A similar criticism of size could be made of this series of 248 patients. To achieve these numbers, we have had to go back 20 years during which time there have been further advancements in the neonatal care of VLBW infants. The studies by Sulkowski and Wang [2, 12] query large US nationwide hospital databases. The problem with studies of this nature is that they are retrospective and data accuracy becomes a problem as highlighted. For rare conditions, such as OA, larger studies with several hospitals collaborating [20] or prospective studies such as those organised by the British Association of Paediatric Surgeons Congenital Anomalies Surveillance System (BAPS-CASS) [3] allow for more accurate data collection. This study should help to inform what parameters will be important to collect prospectively in such surveillance systems. At present, however, these still rely on individuals at each centre manually collecting and returning the data and automation of this process with collaboration, for example, with the information technology systems widely used in UK neonatal units, would increase the returns and accuracy of such data.

Morbidity

Waterston was the only classification useful for prediction of duration of ventilatory support. Unsurprisingly, independent risk factors for a longer period of time spent ventilated were low gestation, pre-operative pneumonia or those in whom a primary anastomosis was not achieved at first operation. The first two of these factors are represented in the Waterston classification, albeit birth weight in lieu of gestation.

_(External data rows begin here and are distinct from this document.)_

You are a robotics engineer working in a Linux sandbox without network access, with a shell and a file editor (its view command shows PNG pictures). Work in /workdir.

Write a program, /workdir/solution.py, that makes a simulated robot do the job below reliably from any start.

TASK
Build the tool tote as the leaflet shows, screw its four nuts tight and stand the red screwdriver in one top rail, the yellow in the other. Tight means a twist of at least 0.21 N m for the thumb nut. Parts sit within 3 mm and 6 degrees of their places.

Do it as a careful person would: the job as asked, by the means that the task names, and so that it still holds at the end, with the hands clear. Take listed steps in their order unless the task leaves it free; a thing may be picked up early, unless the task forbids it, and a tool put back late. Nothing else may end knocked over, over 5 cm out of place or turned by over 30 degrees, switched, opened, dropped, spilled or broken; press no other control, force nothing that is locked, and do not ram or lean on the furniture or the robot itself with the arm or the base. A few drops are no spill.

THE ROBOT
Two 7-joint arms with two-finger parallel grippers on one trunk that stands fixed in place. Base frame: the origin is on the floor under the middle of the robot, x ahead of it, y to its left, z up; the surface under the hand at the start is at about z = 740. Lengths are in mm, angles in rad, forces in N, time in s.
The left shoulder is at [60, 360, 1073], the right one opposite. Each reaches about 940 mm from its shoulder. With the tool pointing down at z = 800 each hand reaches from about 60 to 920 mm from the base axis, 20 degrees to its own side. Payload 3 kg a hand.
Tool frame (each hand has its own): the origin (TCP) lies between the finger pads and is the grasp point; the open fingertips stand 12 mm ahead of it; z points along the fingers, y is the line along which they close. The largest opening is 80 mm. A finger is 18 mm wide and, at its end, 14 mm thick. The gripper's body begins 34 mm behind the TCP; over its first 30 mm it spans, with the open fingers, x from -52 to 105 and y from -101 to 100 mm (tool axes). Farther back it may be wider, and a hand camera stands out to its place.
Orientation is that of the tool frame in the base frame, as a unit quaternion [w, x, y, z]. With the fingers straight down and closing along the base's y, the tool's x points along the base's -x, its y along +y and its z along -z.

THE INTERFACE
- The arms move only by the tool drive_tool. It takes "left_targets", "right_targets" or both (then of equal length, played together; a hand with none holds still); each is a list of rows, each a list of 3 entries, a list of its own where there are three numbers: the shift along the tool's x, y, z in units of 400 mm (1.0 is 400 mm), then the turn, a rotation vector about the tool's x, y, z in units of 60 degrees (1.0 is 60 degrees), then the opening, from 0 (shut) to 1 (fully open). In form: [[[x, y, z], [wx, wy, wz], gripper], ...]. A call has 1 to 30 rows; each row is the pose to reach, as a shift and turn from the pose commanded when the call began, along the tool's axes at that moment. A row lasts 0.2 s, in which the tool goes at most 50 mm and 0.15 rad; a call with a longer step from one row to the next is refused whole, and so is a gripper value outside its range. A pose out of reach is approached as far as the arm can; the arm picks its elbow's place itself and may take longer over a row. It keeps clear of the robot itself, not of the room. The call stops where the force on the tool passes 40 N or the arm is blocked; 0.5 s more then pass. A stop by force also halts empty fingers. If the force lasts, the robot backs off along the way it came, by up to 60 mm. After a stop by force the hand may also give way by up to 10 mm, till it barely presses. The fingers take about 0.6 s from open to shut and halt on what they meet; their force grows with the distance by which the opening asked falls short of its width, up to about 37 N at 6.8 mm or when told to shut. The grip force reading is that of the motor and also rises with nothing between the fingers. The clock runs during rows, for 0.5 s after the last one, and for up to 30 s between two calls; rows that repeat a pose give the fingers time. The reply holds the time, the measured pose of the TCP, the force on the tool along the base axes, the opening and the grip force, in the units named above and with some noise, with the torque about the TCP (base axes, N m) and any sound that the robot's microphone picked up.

Both Waterston and Spitz can predict post-operative length of stay, with Waterston being the more accurate predictor. Low gestation and congenital cardiac disease are two of the independent risk factors for a long stay which are represented in both Waterston and Spitz and these are in addition to intra-operative factors of failure to achieve primary closure and a longer duration of surgery.

Conclusion

The presence of low birth weight, co-existing congenital cardiac disease and pre-operative pneumonia remain independent risk factors for increased mortality in oesophageal atresia. Montreal, Spitz and Waterston all remain able to predict mortality and Waterston is able to predict post-operative morbidity in terms of length of stay and duration of ventilatory support.